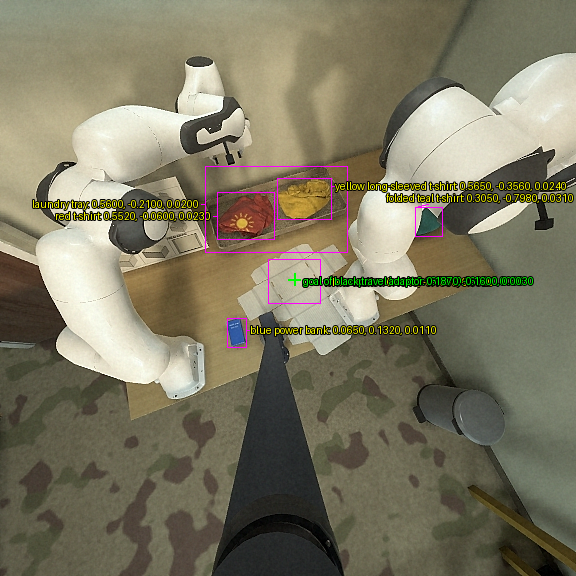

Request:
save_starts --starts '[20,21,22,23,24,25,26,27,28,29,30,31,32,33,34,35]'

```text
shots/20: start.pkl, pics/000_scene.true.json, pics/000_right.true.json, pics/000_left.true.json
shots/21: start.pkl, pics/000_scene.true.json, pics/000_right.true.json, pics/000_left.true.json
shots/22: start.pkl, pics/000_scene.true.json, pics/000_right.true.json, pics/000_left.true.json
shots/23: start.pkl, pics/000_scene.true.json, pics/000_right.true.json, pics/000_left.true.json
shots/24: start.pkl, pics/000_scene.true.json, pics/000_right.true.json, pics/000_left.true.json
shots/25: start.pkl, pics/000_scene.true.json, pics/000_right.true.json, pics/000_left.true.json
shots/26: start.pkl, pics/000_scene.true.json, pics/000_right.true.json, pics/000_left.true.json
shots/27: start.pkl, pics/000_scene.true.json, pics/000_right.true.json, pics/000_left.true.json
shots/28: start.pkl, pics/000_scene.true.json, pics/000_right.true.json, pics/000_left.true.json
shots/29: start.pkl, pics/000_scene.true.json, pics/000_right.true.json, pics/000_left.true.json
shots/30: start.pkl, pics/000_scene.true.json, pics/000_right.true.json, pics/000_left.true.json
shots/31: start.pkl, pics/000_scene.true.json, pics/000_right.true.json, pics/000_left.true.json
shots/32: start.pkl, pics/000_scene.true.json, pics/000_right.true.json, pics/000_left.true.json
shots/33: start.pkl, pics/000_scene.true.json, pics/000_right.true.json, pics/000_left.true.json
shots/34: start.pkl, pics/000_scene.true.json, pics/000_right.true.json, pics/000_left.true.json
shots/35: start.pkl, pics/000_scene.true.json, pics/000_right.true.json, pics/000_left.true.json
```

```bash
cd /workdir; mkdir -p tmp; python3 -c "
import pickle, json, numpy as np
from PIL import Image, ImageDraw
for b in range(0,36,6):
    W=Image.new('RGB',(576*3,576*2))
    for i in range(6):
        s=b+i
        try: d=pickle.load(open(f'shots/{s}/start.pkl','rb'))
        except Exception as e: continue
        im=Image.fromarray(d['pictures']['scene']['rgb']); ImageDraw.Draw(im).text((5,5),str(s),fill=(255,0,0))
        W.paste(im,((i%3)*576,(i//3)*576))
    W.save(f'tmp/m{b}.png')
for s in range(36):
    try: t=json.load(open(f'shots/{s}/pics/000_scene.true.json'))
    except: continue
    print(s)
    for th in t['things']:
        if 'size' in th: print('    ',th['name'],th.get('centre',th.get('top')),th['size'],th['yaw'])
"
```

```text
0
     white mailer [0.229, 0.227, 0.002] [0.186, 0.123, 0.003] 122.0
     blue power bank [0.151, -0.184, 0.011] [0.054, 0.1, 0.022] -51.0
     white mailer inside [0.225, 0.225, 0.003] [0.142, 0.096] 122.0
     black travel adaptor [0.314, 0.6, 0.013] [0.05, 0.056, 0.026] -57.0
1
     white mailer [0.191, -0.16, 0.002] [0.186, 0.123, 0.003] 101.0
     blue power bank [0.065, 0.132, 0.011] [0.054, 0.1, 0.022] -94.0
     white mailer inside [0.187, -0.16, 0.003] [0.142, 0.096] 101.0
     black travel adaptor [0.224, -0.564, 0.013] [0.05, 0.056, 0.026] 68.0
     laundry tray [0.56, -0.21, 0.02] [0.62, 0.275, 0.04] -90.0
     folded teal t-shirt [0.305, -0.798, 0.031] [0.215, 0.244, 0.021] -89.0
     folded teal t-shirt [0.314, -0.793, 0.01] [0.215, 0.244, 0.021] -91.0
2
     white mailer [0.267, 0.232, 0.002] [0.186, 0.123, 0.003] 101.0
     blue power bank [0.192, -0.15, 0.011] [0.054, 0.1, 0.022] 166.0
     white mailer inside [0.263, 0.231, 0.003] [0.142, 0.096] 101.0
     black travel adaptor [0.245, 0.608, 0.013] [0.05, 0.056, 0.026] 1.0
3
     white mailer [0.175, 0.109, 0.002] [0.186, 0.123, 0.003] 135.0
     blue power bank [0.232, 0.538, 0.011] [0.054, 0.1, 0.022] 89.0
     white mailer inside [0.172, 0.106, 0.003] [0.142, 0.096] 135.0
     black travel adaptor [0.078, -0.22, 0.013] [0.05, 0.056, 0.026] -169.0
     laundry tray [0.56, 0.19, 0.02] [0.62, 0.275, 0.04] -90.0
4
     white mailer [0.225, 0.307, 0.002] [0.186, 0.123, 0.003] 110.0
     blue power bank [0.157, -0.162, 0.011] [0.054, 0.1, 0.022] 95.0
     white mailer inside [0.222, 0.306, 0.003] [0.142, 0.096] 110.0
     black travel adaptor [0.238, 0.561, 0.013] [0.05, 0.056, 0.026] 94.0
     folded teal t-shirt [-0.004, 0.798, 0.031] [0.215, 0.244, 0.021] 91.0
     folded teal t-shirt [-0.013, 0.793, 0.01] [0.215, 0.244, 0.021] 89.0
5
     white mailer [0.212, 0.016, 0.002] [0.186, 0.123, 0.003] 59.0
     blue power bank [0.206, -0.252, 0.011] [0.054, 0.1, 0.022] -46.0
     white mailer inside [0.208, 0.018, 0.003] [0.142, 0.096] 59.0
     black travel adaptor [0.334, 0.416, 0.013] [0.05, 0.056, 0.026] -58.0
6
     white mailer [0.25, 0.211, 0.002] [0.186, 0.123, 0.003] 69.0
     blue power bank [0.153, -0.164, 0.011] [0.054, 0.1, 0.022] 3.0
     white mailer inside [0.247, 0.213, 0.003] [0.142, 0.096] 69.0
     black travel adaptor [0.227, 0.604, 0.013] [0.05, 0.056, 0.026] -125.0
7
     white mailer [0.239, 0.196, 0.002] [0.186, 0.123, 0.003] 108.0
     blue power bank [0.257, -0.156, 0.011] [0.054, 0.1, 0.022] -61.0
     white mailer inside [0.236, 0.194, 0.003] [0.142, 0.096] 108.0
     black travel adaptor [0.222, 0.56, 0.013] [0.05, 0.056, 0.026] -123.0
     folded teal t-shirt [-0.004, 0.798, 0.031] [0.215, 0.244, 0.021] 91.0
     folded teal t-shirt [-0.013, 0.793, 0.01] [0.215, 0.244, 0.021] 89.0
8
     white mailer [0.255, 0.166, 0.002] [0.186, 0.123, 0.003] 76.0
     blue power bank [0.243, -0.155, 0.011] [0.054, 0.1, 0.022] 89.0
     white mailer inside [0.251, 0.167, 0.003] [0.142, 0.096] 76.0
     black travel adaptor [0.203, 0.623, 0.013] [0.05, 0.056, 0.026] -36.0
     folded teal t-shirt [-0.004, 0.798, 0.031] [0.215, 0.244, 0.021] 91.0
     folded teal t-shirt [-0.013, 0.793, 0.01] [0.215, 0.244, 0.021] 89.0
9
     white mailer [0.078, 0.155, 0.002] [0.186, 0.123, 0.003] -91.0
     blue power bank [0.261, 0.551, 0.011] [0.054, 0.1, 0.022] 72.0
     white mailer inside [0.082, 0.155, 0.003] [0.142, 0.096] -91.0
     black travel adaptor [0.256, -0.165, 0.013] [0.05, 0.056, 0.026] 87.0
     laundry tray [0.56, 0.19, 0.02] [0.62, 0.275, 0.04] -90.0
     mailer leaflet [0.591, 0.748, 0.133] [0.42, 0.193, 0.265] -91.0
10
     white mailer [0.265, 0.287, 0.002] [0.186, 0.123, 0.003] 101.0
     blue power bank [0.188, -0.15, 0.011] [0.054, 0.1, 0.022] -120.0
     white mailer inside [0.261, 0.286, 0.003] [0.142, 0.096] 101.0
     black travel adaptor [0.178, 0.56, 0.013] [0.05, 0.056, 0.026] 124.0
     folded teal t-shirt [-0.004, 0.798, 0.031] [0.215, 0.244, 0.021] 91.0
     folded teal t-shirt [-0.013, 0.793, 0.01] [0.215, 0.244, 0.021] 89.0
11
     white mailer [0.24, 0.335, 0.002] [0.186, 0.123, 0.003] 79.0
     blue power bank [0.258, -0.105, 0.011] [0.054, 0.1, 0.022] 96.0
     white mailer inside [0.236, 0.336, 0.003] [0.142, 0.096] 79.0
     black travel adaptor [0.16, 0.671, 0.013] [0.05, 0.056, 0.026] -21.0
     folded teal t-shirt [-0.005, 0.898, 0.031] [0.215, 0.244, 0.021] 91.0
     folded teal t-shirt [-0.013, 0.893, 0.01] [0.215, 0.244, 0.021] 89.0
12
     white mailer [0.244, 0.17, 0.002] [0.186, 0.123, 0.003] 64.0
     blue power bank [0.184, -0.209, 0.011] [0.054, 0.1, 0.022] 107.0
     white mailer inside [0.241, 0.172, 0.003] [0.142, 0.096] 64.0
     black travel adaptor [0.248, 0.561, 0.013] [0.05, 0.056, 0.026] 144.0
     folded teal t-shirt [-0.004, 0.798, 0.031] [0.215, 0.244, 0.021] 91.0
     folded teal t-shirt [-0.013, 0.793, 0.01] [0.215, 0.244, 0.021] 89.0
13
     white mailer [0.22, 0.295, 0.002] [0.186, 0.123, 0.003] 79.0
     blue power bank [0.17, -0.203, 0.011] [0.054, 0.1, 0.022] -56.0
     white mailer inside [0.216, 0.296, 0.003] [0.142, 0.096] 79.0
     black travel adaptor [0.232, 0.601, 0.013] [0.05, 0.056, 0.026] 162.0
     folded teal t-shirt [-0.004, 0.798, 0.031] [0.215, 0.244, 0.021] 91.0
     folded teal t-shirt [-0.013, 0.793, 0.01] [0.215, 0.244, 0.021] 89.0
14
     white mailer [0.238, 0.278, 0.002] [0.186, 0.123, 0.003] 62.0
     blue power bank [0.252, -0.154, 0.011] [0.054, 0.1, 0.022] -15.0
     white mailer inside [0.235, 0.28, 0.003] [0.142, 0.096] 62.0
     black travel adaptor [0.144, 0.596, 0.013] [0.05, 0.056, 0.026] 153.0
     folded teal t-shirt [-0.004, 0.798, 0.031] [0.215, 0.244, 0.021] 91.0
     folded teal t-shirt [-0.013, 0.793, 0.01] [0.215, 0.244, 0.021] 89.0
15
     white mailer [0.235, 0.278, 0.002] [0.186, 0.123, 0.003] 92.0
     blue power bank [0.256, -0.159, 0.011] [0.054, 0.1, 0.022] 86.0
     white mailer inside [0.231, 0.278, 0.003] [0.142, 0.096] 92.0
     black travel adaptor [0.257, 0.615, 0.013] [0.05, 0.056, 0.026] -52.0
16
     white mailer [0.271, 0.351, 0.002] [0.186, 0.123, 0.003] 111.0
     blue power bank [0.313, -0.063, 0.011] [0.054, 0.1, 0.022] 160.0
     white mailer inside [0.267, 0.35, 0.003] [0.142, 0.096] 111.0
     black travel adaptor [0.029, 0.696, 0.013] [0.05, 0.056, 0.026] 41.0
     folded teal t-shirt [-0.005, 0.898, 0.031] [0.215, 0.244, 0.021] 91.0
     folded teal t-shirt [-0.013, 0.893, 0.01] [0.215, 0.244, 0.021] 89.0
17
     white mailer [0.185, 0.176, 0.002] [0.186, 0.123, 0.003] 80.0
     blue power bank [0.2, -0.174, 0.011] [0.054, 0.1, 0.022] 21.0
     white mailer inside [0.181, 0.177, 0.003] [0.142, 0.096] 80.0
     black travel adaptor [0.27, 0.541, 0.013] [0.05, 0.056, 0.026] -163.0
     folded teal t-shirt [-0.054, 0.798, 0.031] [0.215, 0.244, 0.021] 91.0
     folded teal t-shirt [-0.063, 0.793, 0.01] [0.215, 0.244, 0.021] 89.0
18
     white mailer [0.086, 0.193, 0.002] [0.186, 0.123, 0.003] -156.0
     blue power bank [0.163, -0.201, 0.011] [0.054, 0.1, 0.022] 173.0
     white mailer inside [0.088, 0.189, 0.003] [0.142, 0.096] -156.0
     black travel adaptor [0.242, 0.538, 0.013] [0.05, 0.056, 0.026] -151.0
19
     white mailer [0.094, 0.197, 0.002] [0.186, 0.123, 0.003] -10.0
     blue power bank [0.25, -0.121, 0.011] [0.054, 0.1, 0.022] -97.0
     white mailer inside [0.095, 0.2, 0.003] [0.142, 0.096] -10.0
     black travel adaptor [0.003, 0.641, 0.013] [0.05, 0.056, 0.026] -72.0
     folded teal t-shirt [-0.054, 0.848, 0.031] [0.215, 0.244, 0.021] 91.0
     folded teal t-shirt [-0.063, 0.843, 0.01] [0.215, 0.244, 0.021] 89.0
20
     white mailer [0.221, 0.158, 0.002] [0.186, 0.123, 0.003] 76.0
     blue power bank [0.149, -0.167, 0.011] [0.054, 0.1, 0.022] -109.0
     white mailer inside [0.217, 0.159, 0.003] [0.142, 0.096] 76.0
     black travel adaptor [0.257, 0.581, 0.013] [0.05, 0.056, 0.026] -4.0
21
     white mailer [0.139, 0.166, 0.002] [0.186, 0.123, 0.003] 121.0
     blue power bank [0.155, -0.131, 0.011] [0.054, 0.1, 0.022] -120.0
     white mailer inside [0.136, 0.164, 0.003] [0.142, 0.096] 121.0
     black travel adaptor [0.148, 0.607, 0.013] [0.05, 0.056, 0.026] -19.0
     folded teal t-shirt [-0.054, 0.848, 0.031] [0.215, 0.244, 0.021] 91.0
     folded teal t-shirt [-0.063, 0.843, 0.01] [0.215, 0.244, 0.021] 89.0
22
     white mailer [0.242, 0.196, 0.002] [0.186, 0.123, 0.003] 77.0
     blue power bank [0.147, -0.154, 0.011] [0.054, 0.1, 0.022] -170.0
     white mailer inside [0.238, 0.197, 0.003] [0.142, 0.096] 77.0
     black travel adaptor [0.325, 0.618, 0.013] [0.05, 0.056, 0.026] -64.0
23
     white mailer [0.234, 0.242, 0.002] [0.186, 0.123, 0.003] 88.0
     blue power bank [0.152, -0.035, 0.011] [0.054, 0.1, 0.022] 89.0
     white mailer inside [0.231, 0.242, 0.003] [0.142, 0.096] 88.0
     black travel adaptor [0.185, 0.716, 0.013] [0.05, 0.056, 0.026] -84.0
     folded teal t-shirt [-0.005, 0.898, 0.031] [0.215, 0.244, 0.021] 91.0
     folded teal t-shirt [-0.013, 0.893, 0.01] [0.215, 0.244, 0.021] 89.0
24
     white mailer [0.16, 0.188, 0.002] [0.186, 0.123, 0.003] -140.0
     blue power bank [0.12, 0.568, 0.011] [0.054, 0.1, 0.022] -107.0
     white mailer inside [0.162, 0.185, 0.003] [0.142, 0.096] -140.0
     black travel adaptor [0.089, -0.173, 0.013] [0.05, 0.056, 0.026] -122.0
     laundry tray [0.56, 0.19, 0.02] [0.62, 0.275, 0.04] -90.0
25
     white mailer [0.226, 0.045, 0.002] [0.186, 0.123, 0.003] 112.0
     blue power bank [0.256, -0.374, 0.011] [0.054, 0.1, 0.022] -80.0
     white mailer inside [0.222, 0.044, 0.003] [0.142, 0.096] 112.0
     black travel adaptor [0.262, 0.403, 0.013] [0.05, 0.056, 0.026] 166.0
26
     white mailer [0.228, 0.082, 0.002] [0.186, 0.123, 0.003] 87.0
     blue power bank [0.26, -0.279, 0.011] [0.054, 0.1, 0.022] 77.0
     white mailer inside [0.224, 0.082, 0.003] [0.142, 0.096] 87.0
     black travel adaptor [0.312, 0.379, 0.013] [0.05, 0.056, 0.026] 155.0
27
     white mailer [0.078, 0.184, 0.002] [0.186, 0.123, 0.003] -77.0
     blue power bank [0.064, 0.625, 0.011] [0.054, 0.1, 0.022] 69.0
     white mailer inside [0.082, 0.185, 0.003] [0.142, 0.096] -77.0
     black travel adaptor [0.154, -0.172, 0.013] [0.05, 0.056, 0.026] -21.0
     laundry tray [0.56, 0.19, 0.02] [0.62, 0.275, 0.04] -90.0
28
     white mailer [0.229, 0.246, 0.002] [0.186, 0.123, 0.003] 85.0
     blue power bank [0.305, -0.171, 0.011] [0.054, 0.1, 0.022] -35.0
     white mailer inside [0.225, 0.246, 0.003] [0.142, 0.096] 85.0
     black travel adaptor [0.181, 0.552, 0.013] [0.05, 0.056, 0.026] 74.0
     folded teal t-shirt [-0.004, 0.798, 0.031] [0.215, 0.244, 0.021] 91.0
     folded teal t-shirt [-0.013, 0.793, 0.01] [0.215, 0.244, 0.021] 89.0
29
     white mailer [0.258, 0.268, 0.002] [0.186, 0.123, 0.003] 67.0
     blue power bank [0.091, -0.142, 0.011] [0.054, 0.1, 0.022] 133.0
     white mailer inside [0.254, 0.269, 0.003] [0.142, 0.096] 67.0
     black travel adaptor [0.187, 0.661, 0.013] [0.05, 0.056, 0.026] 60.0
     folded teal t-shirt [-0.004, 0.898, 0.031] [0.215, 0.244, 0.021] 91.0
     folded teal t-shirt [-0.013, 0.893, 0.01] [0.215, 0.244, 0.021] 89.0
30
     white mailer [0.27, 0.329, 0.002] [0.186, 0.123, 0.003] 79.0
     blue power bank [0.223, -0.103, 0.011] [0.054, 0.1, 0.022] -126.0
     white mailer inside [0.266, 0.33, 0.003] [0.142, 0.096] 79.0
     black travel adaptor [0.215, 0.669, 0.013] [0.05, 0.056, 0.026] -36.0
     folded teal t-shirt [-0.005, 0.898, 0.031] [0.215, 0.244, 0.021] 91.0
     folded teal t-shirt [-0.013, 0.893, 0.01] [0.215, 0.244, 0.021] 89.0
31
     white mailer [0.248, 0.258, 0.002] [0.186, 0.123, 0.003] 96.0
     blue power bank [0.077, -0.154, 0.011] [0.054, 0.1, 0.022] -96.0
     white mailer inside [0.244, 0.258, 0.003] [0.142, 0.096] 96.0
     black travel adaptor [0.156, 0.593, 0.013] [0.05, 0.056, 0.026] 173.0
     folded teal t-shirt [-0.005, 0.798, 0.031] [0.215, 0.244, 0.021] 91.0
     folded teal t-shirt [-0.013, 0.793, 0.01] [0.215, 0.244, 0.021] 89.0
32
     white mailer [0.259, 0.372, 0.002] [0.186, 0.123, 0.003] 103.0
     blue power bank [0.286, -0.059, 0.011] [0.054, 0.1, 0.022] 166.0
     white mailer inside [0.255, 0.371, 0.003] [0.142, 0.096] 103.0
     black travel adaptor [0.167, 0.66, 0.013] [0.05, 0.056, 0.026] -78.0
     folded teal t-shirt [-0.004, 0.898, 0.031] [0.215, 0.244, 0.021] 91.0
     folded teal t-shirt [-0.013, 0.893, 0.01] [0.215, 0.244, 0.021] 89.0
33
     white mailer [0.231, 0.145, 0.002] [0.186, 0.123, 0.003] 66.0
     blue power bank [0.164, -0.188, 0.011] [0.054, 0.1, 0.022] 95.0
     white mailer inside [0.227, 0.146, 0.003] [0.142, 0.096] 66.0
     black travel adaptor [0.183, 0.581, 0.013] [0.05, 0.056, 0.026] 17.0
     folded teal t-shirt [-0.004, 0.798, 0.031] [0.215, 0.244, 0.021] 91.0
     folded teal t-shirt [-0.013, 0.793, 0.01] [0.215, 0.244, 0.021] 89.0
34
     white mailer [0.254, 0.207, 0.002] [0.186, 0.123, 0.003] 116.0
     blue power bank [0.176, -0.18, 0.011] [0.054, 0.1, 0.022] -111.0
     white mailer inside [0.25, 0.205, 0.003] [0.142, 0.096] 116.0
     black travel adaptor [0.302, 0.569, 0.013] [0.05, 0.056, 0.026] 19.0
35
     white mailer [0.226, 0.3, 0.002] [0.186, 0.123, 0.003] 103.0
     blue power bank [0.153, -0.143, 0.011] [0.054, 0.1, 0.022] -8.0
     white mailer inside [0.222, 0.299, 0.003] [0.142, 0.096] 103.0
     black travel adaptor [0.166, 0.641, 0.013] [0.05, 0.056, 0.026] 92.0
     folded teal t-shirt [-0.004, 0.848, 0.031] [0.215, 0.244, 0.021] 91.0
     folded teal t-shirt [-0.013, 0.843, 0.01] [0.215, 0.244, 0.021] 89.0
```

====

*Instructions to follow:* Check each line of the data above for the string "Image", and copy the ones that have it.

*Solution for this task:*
from PIL import Image, ImageDraw
    W=Image.new('RGB',(576*3,576*2))
        im=Image.fromarray(d['pictures']['scene']['rgb']); ImageDraw.Draw(im).text((5,5),str(s),fill=(255,0,0))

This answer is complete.